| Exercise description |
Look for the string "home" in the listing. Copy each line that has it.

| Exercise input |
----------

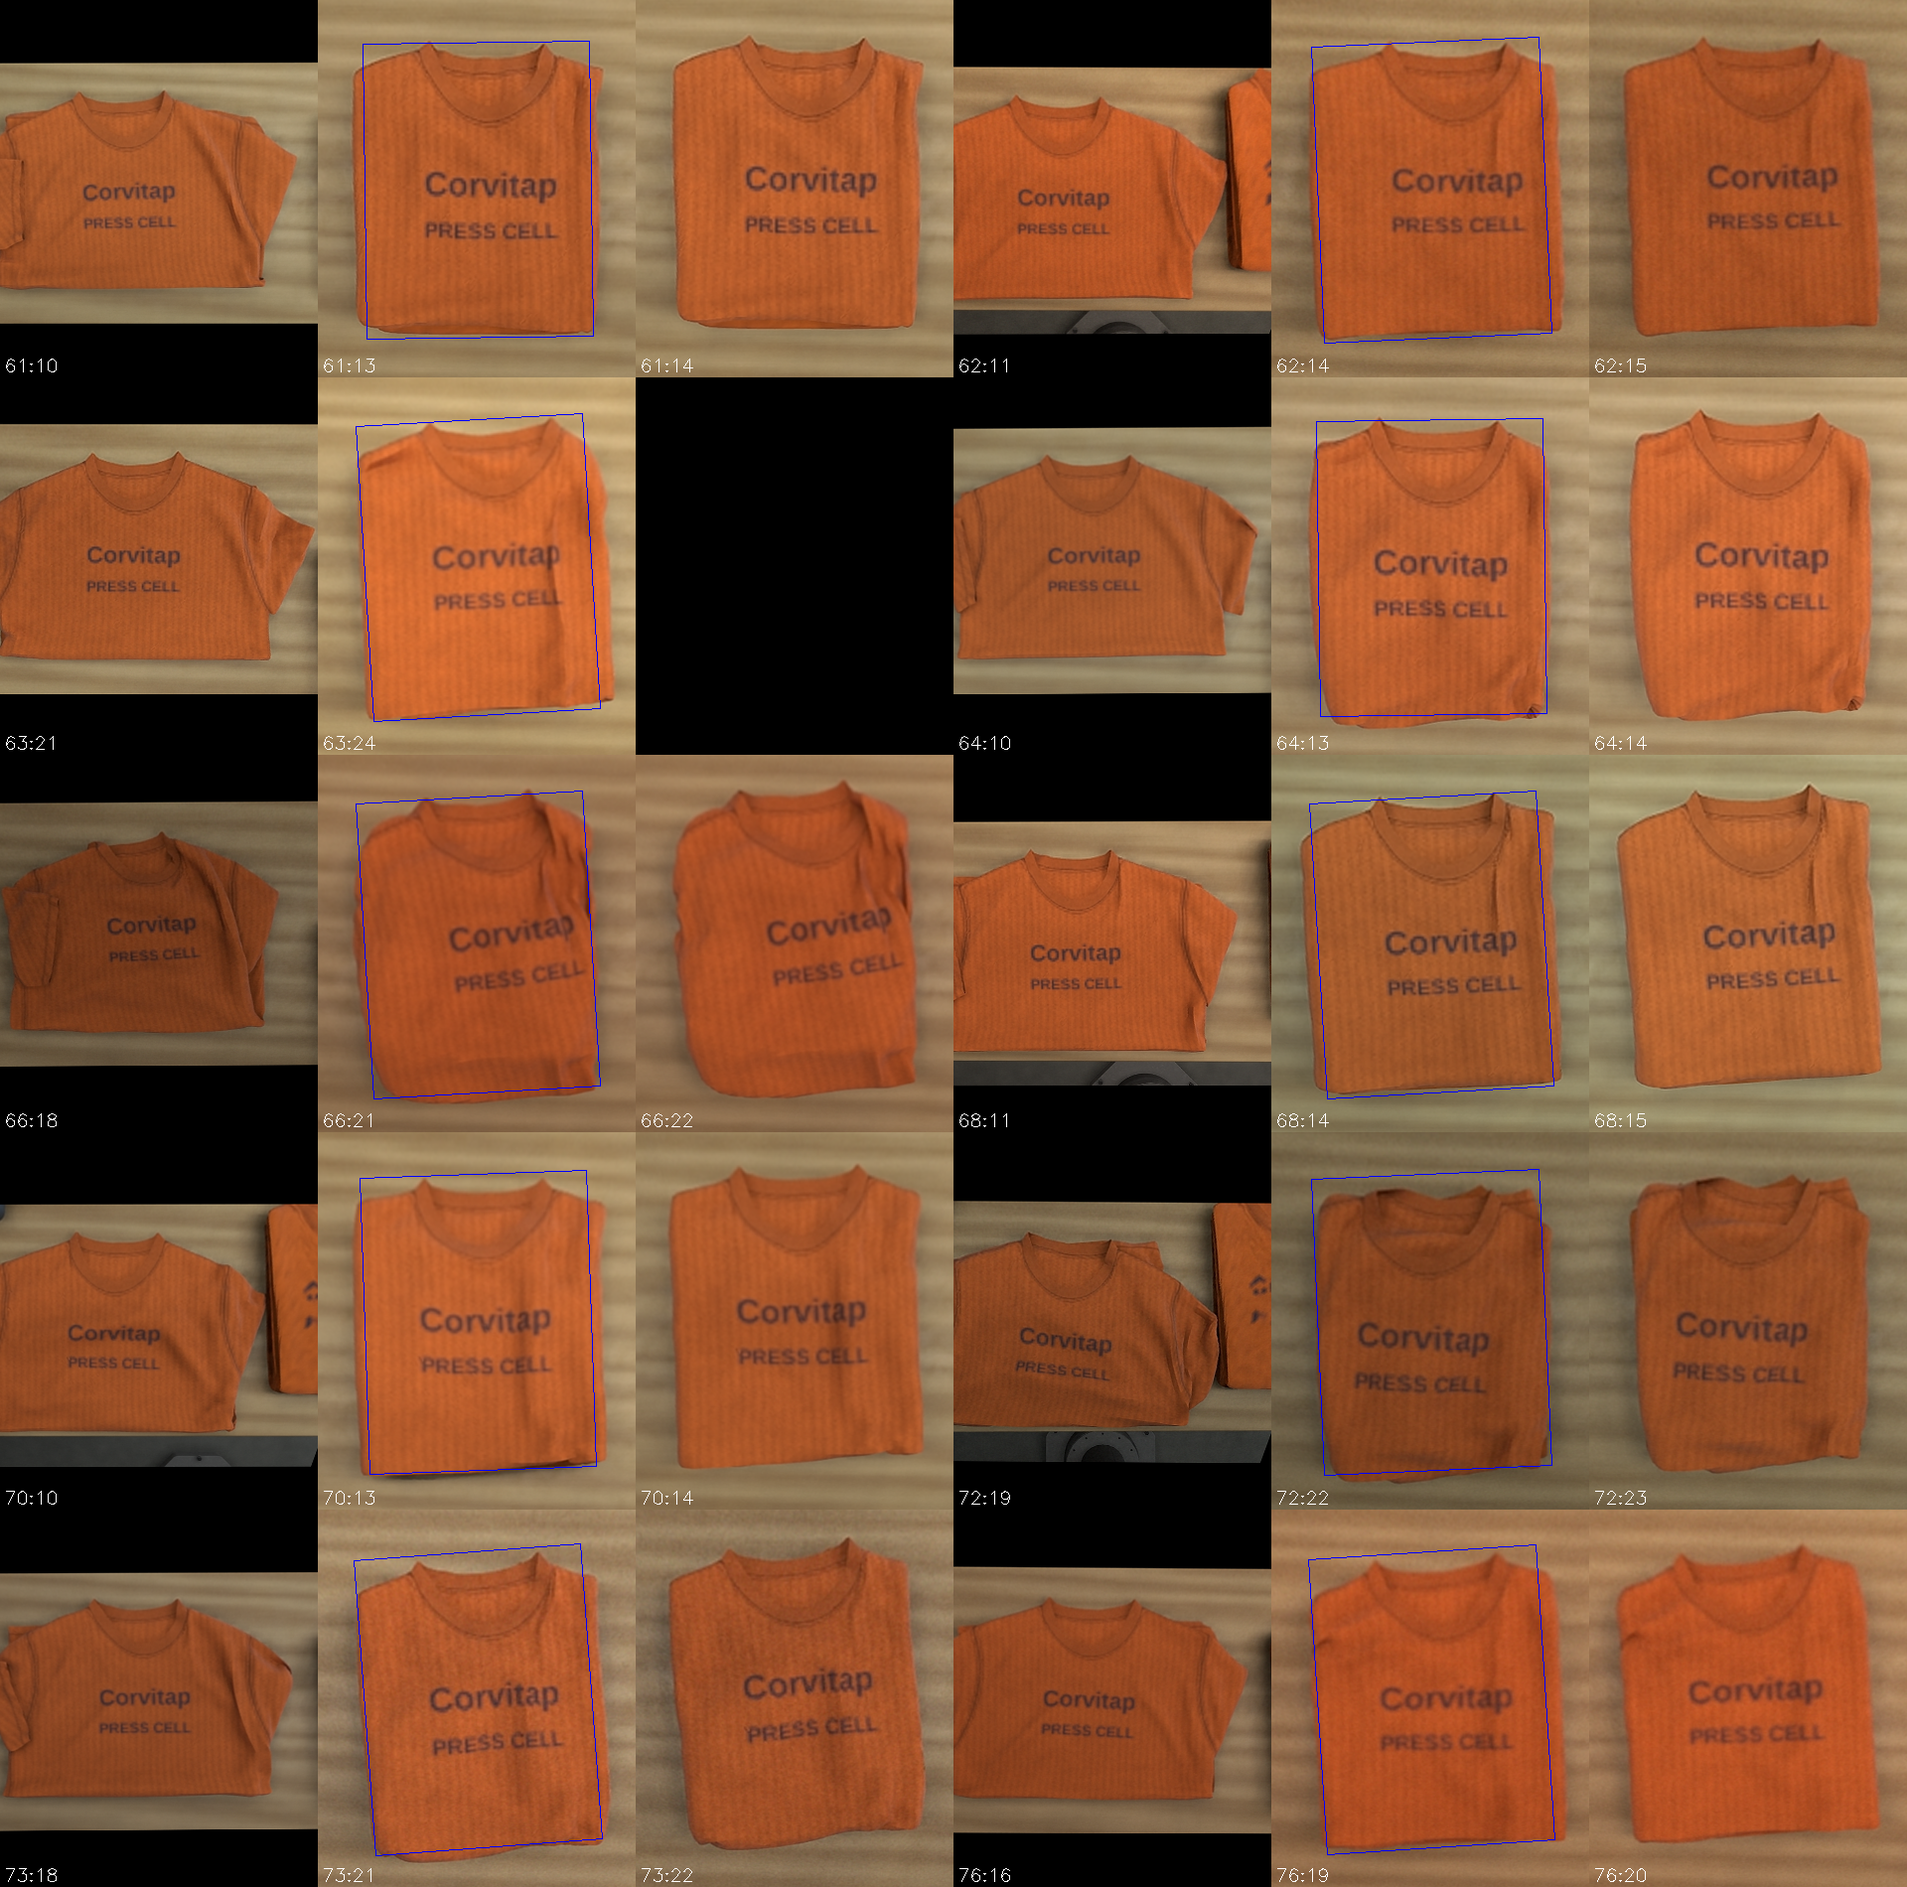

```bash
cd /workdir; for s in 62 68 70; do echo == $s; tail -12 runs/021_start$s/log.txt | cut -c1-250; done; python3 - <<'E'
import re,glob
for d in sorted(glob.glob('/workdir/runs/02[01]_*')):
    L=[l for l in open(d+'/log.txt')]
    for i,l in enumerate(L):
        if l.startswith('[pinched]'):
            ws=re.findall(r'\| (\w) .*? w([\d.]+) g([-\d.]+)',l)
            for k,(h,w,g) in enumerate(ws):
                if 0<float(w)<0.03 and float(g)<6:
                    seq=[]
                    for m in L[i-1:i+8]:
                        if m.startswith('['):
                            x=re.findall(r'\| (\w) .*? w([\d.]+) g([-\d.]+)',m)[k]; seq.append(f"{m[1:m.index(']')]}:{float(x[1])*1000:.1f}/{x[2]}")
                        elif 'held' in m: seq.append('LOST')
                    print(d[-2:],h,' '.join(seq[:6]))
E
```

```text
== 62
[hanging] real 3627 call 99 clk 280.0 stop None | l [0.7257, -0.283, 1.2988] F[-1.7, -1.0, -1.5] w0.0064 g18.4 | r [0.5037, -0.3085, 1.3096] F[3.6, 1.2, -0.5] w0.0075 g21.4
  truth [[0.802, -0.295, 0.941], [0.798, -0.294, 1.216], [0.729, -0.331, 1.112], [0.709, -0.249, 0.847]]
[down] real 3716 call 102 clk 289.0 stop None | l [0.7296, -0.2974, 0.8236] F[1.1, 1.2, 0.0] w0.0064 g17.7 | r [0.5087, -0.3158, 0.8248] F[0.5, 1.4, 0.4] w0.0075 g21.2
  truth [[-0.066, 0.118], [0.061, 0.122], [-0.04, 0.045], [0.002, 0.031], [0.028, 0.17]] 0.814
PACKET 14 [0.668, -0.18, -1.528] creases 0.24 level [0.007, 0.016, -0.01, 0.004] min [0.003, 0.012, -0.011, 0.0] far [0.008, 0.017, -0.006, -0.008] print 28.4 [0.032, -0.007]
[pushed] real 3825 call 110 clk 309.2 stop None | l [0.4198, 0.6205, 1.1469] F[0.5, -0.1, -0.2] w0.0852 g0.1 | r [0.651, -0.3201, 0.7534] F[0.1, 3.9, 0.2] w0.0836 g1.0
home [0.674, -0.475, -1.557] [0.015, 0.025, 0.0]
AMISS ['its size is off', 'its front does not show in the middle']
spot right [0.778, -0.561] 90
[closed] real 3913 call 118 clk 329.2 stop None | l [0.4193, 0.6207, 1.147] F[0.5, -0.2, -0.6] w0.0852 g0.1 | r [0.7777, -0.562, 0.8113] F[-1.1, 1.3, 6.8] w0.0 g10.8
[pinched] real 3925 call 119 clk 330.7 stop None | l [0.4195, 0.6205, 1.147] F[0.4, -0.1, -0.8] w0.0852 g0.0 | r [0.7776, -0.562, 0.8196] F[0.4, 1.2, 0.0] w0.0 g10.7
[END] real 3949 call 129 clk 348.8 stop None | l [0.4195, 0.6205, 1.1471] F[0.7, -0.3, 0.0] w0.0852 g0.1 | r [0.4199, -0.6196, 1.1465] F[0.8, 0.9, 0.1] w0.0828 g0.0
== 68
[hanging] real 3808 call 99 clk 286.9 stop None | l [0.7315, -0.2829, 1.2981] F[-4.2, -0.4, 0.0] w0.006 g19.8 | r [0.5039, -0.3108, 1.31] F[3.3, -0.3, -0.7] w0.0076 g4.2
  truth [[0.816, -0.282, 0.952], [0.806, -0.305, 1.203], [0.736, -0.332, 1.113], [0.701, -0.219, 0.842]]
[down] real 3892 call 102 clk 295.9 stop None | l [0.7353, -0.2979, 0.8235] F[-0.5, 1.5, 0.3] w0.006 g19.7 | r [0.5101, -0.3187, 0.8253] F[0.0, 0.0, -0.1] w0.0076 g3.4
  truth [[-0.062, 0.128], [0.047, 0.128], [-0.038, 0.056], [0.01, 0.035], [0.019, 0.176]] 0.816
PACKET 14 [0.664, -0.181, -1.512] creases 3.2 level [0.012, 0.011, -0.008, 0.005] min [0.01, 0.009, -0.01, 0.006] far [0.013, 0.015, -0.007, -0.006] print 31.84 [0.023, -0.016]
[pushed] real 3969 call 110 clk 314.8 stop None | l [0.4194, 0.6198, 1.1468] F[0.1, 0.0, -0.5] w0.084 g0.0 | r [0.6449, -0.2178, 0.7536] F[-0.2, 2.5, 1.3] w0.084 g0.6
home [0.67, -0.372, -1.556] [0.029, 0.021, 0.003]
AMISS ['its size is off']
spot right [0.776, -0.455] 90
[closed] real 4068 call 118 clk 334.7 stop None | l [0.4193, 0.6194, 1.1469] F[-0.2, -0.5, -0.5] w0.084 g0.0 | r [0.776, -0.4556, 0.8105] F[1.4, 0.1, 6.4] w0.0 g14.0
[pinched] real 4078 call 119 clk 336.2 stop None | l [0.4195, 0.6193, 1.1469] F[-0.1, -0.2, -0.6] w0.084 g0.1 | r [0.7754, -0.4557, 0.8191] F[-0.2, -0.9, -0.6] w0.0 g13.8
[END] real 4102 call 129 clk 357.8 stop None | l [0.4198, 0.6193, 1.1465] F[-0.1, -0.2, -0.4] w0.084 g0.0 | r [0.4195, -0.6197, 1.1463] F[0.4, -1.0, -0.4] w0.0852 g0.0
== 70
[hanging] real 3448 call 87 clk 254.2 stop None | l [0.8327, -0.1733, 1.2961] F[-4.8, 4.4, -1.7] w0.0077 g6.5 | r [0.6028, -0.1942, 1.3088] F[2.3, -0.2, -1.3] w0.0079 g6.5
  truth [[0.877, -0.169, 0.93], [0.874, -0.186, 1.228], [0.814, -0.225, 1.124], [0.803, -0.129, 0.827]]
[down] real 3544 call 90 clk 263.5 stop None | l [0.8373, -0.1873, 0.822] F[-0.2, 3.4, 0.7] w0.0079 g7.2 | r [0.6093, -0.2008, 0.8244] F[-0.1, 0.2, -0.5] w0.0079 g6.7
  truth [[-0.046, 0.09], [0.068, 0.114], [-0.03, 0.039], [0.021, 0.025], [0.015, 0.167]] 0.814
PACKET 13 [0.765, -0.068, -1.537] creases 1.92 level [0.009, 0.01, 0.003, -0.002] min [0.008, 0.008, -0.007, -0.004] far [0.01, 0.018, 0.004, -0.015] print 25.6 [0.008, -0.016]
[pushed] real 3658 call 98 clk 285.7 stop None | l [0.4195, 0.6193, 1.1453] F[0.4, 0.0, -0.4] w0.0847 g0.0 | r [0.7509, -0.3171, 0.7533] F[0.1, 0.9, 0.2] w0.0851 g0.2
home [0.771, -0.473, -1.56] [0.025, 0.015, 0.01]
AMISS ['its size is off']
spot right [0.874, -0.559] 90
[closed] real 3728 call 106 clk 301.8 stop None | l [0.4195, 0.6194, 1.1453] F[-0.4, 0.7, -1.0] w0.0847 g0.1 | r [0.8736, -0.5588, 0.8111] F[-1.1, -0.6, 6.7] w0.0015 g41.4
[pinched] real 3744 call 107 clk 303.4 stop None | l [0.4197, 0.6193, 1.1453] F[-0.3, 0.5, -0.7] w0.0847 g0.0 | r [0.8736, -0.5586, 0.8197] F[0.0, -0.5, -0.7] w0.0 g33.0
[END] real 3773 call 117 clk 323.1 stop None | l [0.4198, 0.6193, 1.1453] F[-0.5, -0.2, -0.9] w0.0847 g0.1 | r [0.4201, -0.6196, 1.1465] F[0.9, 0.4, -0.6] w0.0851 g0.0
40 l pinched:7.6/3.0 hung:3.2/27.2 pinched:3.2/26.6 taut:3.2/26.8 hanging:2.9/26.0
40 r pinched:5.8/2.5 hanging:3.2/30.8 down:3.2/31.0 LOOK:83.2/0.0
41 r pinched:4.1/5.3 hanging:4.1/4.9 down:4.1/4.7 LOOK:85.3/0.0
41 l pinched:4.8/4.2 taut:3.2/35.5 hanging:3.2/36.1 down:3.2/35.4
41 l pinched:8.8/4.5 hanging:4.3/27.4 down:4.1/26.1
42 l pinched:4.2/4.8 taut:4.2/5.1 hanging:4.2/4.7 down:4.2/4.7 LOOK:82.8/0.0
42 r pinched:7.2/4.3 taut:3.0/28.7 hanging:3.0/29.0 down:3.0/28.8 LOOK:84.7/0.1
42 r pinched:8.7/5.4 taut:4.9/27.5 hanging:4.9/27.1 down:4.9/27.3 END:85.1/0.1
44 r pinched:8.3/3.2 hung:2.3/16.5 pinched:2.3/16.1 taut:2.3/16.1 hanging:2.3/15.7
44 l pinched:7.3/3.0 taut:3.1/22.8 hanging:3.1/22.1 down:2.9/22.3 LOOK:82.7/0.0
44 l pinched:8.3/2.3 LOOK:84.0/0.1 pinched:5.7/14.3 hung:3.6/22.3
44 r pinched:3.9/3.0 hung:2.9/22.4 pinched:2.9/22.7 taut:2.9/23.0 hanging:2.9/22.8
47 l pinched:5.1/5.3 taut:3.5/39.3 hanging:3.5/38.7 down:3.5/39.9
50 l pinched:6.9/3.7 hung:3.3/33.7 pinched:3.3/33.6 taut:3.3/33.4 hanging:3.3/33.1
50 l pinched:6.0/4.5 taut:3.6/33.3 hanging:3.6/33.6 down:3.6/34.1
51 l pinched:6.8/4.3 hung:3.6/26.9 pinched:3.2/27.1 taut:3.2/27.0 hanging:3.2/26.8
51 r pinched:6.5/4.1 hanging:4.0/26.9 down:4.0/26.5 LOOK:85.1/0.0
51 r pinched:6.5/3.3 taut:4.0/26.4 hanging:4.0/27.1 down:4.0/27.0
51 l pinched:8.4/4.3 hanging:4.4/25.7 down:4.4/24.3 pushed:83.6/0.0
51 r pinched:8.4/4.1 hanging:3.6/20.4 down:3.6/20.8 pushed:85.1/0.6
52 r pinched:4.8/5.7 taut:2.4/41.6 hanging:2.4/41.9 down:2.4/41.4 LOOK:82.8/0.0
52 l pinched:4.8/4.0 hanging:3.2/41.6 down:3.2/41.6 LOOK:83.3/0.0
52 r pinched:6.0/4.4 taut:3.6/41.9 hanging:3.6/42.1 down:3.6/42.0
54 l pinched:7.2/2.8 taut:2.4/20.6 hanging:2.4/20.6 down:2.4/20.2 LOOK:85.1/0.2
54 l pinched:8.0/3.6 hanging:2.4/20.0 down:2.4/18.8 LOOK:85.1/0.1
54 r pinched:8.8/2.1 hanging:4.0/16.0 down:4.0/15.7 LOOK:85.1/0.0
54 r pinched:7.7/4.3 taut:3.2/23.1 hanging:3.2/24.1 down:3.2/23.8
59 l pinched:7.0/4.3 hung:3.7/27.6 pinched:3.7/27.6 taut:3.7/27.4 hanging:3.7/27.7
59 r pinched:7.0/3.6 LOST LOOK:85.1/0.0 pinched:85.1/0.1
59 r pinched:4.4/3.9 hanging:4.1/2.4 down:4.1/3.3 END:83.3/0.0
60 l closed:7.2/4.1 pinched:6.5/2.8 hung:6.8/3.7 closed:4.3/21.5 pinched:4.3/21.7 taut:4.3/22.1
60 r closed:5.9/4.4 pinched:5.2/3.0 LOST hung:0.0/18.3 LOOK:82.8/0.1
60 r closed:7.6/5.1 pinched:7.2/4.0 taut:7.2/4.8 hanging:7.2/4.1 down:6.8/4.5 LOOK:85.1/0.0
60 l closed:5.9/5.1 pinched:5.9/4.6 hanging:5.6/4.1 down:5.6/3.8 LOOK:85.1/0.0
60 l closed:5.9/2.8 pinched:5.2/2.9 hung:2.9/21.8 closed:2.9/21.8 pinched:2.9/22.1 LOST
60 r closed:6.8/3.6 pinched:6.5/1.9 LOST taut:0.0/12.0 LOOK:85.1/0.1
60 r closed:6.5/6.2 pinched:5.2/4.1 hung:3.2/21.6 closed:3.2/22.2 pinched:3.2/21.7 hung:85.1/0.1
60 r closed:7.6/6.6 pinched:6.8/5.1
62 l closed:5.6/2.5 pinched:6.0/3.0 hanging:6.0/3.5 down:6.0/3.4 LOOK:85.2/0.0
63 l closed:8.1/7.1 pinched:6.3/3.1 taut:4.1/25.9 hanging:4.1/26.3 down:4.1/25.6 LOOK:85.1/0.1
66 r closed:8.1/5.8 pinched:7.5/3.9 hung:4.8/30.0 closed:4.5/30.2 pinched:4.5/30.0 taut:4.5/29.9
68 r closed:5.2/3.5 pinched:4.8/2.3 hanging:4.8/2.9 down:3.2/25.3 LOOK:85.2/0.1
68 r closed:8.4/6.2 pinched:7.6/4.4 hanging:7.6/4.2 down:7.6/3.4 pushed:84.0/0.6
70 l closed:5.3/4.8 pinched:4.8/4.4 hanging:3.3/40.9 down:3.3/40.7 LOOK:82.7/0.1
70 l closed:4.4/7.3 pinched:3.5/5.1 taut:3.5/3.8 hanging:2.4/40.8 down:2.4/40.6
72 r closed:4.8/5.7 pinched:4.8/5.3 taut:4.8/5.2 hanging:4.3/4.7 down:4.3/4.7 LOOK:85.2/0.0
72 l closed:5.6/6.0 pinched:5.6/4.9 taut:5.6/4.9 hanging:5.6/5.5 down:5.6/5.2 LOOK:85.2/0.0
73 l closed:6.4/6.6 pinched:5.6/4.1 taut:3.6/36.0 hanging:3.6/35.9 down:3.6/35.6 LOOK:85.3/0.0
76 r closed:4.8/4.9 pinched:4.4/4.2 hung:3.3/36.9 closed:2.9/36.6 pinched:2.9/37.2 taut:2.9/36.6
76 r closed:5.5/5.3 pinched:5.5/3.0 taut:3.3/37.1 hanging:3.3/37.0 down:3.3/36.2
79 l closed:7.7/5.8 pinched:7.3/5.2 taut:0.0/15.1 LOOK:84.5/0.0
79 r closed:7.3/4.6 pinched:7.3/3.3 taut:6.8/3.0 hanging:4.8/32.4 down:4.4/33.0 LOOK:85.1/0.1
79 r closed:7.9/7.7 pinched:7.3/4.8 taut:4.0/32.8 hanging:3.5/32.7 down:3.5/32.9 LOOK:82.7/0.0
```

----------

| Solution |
home [0.674, -0.475, -1.557] [0.015, 0.025, 0.0]
home [0.67, -0.372, -1.556] [0.029, 0.021, 0.003]
home [0.771, -0.473, -1.56] [0.025, 0.015, 0.01]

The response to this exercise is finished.